Performance: Set Analysis vs. IF vs. Multiplication

One of the articles in the Wiki is "Using Flags to avoid IF formulas". The advice certainly seems straightforward and correct on the surface. Yes, doing an IF with a flag should be faster than a more complicated conditional. Yes, it makes sense to have a flag with values 1 and null() to avoid distortions of aggregations (depending on the type of aggregation, anyway). Yes, you can multiply by such a flag instead of doing an IF.

So really, the article itself seems correct, if perhaps incomplete, since it doesn't show any real testing results, and relies instead on a single performance anecdote.

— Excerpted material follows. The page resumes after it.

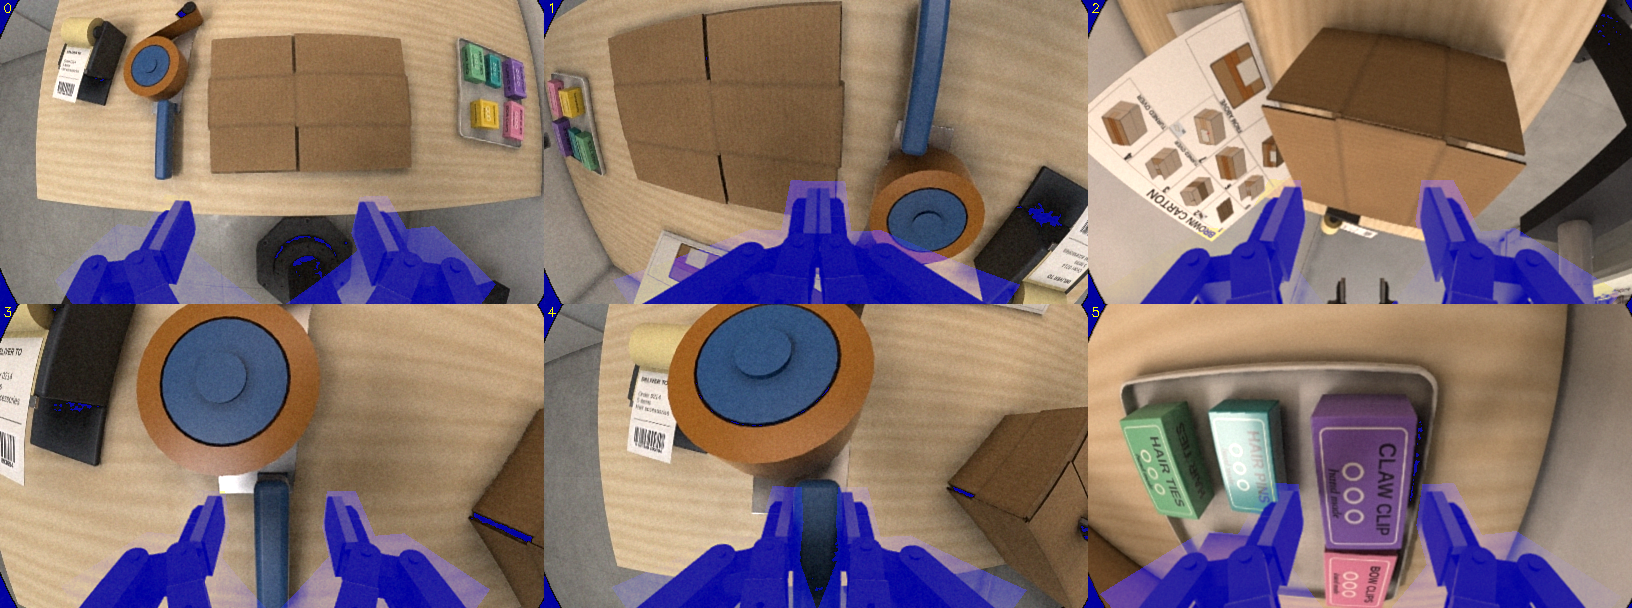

But it was one of the COMMENTS that piqued my interest. Specifically, "SET ANALYSIS is faster than IF, but still slower than a simple multiplication". Based on my understanding of what the computer would have to do for each, I would expect IF to be slightly faster than multiplication, and set analysis to be MUCH faster than either.

Set analysis should be fastest because it takes advantage of QlikView's selection engine to simply toss out all of the rows that don't match. It doesn't even look at the other rows, so it should pull further and further ahead the fewer the number of matching rows. And IF should be next, because checking that one value equals another value is a faster operation than multiplying two values together.

And on my computer, at least, I appear to be right. My analysis also suggests that flags are faster than more complicated comparisons, as we would reasonably expect.

I built a 10,000,000 row table with each row being for one of three customers, and including a random value and random sales. I then built a matrix of charts. The basic idea of each chart was to sum matching sales by customer, where the match was defined by the random value so as to include a specified percentage of rows. I compared set analysis to IF to multiplication. I compared checking the condition vs. checking a 1/0 flag vs. checking a 1/null() flag. I compared at 1/2%, 5% or 50% of the rows of the table being matches.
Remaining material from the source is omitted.